The Code of Professional Conduct is clear and expands upon the five fundamentals of the profession: integrity; objectivity; professional competence and due care; confidentiality and professional behaviour.

It is extremely unlikely that any committed internal or external investigation of the Deloitte working papers and partner conduct would not have yielded significant evidence of professional misconduct and the failure to report reportable irregularities at best, and at worst, a finding that there was evidence of fraud or suspected fraud.

In the event of findings confirming evidence of professional misconduct and the failure to report reportable irregularities, then Deloitte would have been well placed to have:

  • Drafted its own complaint to IRBA with respect to the conduct of its lead audit and review partners.
  • Lodged a complaint with SAICA relating to the conduct of all the chartered accountants at Tongaat board level including non-executive directors for their failure to comply with the SAICA Code of Professional Conduct for chartered accountants in business.
  • Actively participated in the driving of a criminal prosecution of applicable audit partners for their failure to report a reportable irregularity in terms of S 53 of the APA.

In the event that the investigations had yielded evidence of fraud or a suspicion of fraud, then Deloitte would have been required to lodge an affidavit with the DPCI in terms of S 34(1) of PRECCA.

It is not apparent whether Deloitte has taken any active steps to ascertain whether it is complicit in the Tongaat tragedy and in the absence of information to the contrary, the negative inference is that it has purposefully failed to do so.

Many questions will no doubt be raised with respect to the conduct of Deloitte in the Tongaat audit.

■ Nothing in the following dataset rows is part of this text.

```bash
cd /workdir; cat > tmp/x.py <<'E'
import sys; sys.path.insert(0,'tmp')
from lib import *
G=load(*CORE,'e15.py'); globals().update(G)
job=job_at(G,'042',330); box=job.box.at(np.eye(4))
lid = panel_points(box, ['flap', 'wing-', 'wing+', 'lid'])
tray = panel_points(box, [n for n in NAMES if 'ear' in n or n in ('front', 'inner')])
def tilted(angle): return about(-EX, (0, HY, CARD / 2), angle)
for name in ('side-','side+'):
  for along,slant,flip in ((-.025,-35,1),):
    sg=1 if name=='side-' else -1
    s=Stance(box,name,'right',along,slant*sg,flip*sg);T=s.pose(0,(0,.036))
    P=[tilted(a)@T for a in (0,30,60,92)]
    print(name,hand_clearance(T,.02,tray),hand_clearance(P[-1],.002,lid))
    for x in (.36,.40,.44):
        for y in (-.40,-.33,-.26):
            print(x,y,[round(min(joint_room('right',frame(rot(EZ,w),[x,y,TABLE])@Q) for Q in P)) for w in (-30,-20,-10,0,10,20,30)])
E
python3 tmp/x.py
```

At this early stage, answers to the following questions will provide some clarity:

  • Did Deloitte appoint internal and external investigations for the purpose of establishing whether there had been any unethical or criminal conduct on the part of Deloitte and if not, then why not?
  • In the event that Deloitte facilitated these investigations, then what was the scope and terms of reference?
  • In the event that these investigations did take place, then have these investigations produced findings to support the Deloitte’s claim that it is unaware of any alleged unethical or criminal conduct on the part of its former lead audit partner?
  • Has Deloitte lodged its own complaints to the IRBA with respect to affected audit partners and if not, then why not?
  • Has Deloitte lodged its own complaints to SAICA with respect to former executive and non-executive directors of Tongaat holding the CA(SA) designation and if not, then why not?
  • If no Deloitte-driven investigations have taken place, then does Deloitte believe that there is no reasonable suspicion of fraud on the part of the former audit partner in the Tongaat matter and if so, then on what basis does Deloitte arrive at this conclusion?
  • In the event that Deloitte believes that there is a reasonable suspicion of fraud on the part of its former partner, then has Deloitte lodged an affidavit with the DPCI in terms of PRECCA S 34(1) and if not, then why not?

In the event that Deloitte believes that there is a reasonable suspicion of fraud and has not lodged an affidavit in terms of PRECCA S 34(1), then does Deloitte  believe that this failure is a contravention of S 34(2) by its South African partnership and if not, then why not?

It is a disgrace that thousands of students working towards qualifying as chartered accountants and those already qualified but still finding their commercial way should face an uncertain future with a cheapened professional designation because certain individuals within the older guard have sacrificed the integrity and competence originally associated with the CA(SA) designation at the altar of avarice.

Where applicable, criminal and professional accountability of these miscreants should not be negotiable.

Simon Mantell is a businessman and works in a biscuit factory in Cape Town. He did his articles with a large audit firm at the start of his career.  Views expressed are his own.